While preparation for a crisis is crucial, what happens during a crisis is equally if not more important. In a hypothetical Indo-Pacific emergency response initiative, information on the virus and teams on the ground to identify, treat and manage a spreading epidemic would be mobilized. This would require more transparency and real-time information sharing for professionals and the public.
The challenge here is to create a platform in which high-quality and accurate information can be accessed by professionals and the public to avoid rumor-mongering and the spread of fake information in a crisis. This is where the digital component of the FOIP and BRI could easily find space to cohabit. Through the creation of a shared platform that is governed by an international board, real-time information on a crisis and the local and international response to that crisis could be gathered, checked for accuracy and translated for dissemination to stakeholders.
Some would argue that the Chinese political system would be challenged by this kind of transparency and accountability. To be fair, so would many emerging states in the region. Notwithstanding, the China-founded Asia Infrastructure and Investment Bank is an example of how China accepted the internationalization of the AIIB’s governance, resulting in a strong track record of good governance.
A similar model is at least imaginable based on the AIIB. It would garner buy-in from most states in the region as transnational diseases, natural disasters and other crises don’t stay in the country of origin long, and as we have seen with COVID-19, supply chains that fuel the economic growth, prosperity and stability of this region can be easily disrupted in the advent of a “black swan” event like the current viral outbreak.
Post-crisis, an Indo-Pacific emergency response initiative would have an important role in assessing the damage associated with an outbreak as well as in picking up the pieces of shattered economies, exhausted health care systems and frightened citizens still wary of a crisis.
Here, an Indo-Pacific emergency response initiative could also have a role in liaising with regional and international organizations such as the World Health Organization, the Association of Southeast Asian Nations, the Partnership on Sustainable Connectivity and Quality Infrastructure between the European Union and Japan, the Trilateral Infrastructure Partnership between Japan, the U.S. and Australia, and the BRI such that they could use their collective capacities and capabilities to rebuild areas most effected by a transnational disease or natural disaster.
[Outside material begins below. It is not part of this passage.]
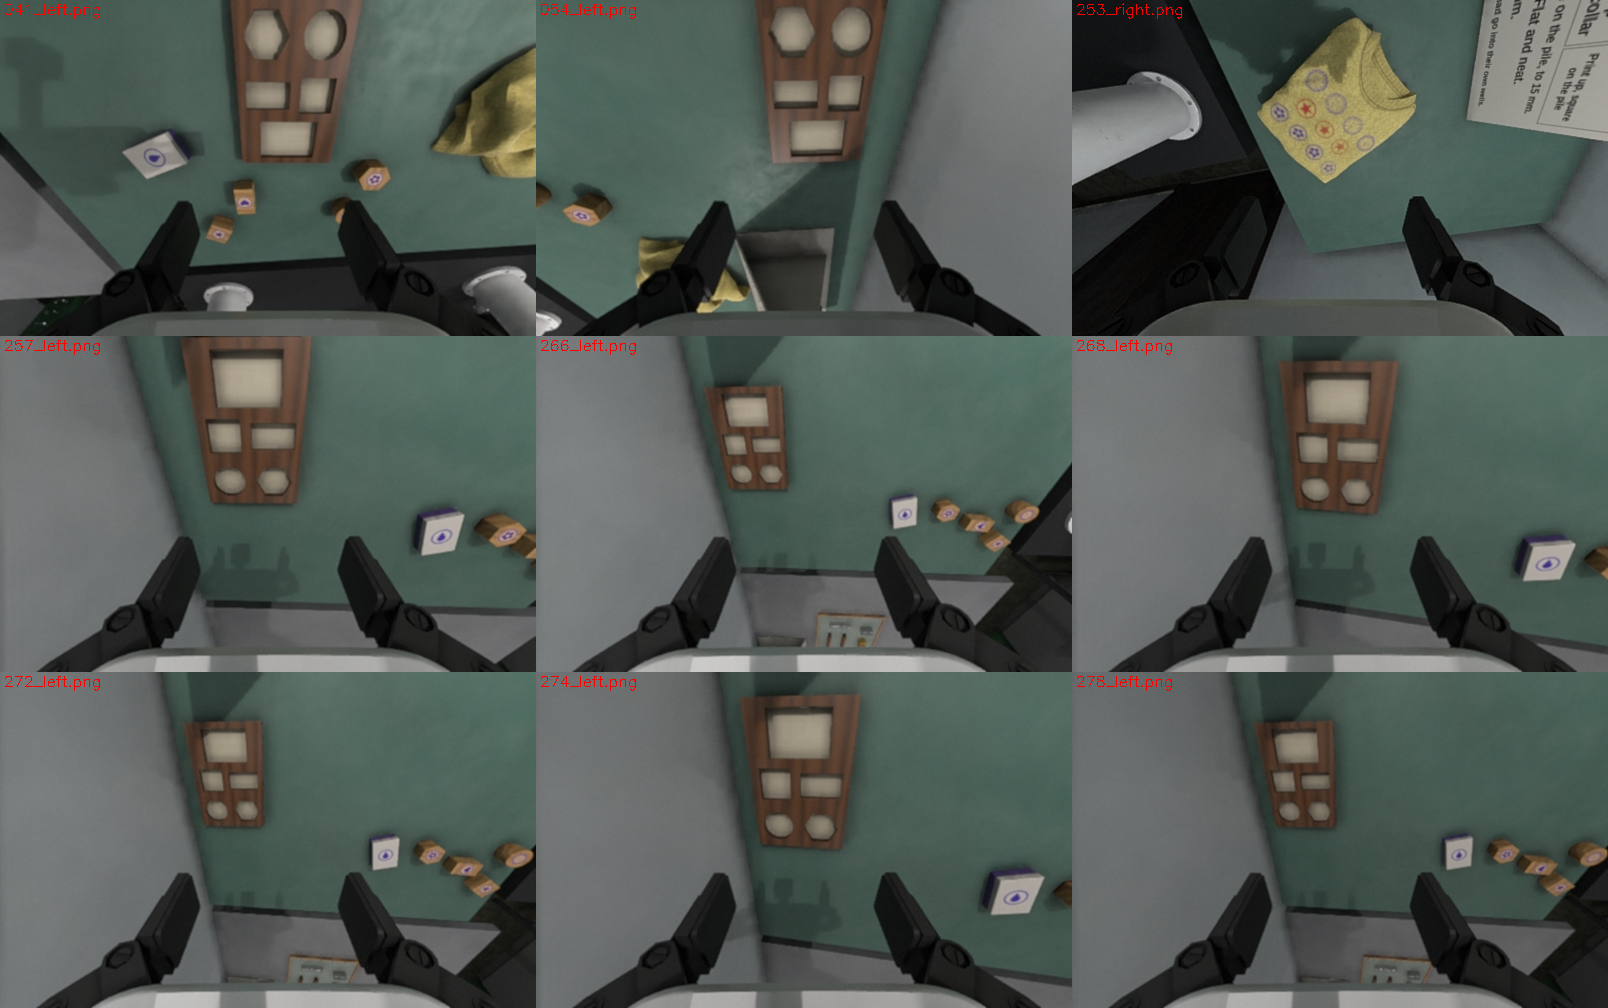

While the COVID-19 outbreak in China has been heart-breaking to watch unfold, there is opportunity in this crisis to build an institution that serves the Indo-Pacific region. An Indo-Pacific emergency response initiative just might be the institution to inculcate more stability into the region. It could be a platform to effectively manage the inevitable but unpredictable shocks to the Indo-Pacific that will occur in the coming decades.
Importantly, this proposed initiative is a political space within the Indo-Pacific that policymakers could use to build cooperation and trust between stakeholders in the region.
Transnational diseases and other forms of nontraditional security issues are a place where the FOIP and the BRI can find convergence.
Japan and China should use their signature initiatives to embody the essence of the Chinese proverb “it often requires more than one person to resolve problems” and establish an Indo-Pacific emergency response initiative to decrease the chances that another tragedy like COVID-19 will derail the prosperity and stability of the Indo-Pacific region.